O primeiro porra foi dito com o tom de voz raivoso, levantou, foi até a cozinha, pegou uma caneca, abriu a geladeira, encheu-a com água gelada, voltou tranquilamente até o quarto, e despejou aquela água tranquila e lentamente em cima daquele que há muito repousava.
- Filha da puta... Como é que tu me faz uma putaria dessas? Estou aqui tranquilamente dormindo, tu invade a minha casa e me acorda com essa porra de água gelada. Seu corno sem coração, pensei que tu era meu camarada.
- Eu não sou russo e portanto me desconheço como camarada, sou teu amigo, e nada disso teria acontecido se você não tivesse feito piadinhas infâmes com relação a minha sexualidade?
- Como assim?
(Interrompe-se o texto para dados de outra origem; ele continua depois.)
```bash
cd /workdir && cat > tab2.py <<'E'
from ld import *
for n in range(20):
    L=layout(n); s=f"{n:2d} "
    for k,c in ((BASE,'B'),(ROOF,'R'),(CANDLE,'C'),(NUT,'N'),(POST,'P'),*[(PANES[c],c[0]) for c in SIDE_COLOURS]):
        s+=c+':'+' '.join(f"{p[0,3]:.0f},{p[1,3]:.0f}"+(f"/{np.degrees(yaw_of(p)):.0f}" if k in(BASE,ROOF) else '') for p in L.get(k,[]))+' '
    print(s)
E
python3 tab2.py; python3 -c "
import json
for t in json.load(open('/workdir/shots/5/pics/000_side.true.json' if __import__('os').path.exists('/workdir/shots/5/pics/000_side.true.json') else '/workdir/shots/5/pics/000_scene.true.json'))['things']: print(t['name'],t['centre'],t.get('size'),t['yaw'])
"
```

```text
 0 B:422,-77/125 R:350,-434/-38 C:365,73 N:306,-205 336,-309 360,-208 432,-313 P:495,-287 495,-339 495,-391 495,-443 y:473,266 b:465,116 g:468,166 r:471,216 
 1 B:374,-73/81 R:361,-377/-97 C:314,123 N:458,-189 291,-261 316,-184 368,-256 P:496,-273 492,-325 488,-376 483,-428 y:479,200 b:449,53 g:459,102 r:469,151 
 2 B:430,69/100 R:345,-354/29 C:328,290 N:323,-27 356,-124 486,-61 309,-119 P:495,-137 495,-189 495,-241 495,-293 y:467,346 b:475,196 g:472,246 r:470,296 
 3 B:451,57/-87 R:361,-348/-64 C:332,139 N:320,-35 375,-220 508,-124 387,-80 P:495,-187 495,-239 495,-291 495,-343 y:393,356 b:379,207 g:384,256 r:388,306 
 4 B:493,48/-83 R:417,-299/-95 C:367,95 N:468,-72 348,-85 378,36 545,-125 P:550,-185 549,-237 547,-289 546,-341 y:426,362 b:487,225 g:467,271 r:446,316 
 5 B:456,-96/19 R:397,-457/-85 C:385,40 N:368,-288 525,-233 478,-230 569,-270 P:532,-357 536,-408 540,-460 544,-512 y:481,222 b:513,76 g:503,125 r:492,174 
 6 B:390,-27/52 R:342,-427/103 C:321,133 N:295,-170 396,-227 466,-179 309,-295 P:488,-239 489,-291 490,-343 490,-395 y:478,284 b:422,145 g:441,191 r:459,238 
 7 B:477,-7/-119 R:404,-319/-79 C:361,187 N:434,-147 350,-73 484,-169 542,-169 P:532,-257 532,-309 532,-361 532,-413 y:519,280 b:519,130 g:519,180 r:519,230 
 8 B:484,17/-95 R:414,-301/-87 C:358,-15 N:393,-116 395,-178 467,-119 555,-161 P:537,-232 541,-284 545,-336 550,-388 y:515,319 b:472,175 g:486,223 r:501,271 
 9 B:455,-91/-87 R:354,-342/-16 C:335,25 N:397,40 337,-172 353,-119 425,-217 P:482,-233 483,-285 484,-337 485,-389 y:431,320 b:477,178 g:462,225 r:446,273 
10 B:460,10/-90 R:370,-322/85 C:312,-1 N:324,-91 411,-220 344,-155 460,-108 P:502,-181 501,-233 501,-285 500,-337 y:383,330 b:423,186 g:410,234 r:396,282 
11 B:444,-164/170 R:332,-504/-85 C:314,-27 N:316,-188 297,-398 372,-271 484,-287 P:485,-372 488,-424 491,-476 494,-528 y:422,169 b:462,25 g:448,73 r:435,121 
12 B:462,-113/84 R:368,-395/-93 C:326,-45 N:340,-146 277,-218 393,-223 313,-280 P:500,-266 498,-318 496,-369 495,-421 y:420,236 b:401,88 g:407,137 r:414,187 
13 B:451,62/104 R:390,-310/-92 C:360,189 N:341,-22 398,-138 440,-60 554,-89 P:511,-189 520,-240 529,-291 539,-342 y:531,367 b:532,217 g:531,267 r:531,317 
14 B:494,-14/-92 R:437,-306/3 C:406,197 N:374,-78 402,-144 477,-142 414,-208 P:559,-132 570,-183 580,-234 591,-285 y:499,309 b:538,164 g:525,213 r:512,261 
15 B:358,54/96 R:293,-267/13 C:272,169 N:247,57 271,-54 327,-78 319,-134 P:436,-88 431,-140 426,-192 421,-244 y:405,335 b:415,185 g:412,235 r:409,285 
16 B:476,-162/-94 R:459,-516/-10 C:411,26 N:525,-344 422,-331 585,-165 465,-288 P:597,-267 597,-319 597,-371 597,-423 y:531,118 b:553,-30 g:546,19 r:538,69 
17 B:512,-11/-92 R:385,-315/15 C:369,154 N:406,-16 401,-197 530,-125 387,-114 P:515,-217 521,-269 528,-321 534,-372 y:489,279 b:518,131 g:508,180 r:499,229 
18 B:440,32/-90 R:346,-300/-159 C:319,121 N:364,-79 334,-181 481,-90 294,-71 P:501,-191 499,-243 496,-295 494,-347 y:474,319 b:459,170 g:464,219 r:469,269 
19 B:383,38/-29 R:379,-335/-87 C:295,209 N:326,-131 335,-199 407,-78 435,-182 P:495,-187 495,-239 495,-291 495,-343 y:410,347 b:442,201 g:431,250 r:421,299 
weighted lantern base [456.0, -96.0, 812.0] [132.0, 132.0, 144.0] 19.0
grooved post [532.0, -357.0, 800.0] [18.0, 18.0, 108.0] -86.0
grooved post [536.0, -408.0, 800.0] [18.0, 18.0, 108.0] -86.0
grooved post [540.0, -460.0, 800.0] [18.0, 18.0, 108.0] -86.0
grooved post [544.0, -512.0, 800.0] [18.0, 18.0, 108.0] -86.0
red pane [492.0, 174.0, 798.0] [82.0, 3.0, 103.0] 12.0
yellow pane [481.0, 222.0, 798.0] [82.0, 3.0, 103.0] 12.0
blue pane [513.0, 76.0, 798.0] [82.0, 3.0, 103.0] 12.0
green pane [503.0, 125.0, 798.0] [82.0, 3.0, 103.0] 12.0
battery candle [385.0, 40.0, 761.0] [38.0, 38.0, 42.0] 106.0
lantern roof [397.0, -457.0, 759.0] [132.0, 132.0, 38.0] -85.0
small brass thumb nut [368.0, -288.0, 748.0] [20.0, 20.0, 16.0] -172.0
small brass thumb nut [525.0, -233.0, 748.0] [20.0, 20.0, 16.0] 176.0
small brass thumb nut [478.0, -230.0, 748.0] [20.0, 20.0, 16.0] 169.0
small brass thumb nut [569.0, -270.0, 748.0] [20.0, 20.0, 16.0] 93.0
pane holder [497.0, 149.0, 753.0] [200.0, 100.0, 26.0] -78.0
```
Piadinhas com relação a sua sexualidade?
- É, você acabou de dizer que não queria saber das minhas preferências sexuais...
- Caralho, eu estava dormindo, não me lembro do que falei com você... Mas já que eu disse... Eu realmente não quero saber das suas preferências sexuais.
- Eu estava lhe contando a respeito de um cara que conheci e você já foi logo me taxando de viado e dizendo isso... assim, de uma forma tão... tão...
- Tão o que?
- Sonolenta e desatenciosa!
- Porra... Mas você é viado...
- Sim, mas foi a forma como você disse!
- Depois deste copo d'água que você me 'ofereceu' eu acho que você é a bicha mais sem coração que eu conheço.
E já com a voz embargada-chorosa, continua-se o diálogo.
- É mas você não precisava ter dito as coisas dessa maneira?
- Caralho eu estava dormindo, e pára de chorar... eu não suporto ver homens chorando. Mulher ainda vai, mulher é tudo fresca e sensível, mas homem não...
- Mas eu sou sensível cara... E você ainda diz que eu não tenho coração. Todo homem como eu tem coração... Muito mais do que qualquer outra pessoa... (já com lágrimas rolando pela face magra).
- Caralho... Vem cá, me dá um abraço. Pára de chorar... (Jamais pensei que eu fosse acalentar o choro de um amigo pederasta. Aposto que minha mãe ficaria decepcionada se visse um troço desses).
- É que você é o melhor amigo que eu tenho, sabia? Você está dormindo há tanto tempo que resolvi vir até aqui dar um jeito nisso.
- Cara, engole o choro e cala a boca antes que eu te dê um chute no cu para você sair correndo.

E no final do dia 'tatuaram' na parede azulejada de branco do banheiro.

'Quanto mais se dorme, mais sono se tem. Você jamais precisará de despertador se tiver amigos gays'.

Duas semanas depois um deles apareceu no noticiário matinal, um corpo encontrado no córrego da cidade, sem camisa, só com uma calça jeans desbotada e dois buracos em cada costela, não era tiro... A polícia não soube dizer qual foi o motivo do crime.

A verdade é que ninguém nunca soube o que aconteceu com o coração do jovem, engolido pela dor que o destroçou lentamente... Ao lado do corpo um bilhete que seria enviado para o filho que ainda não nasceu. Apesar da estranheza, ninguém sabia no que este alguém acreditava... A verdade é que para todos, ele nunca existiu.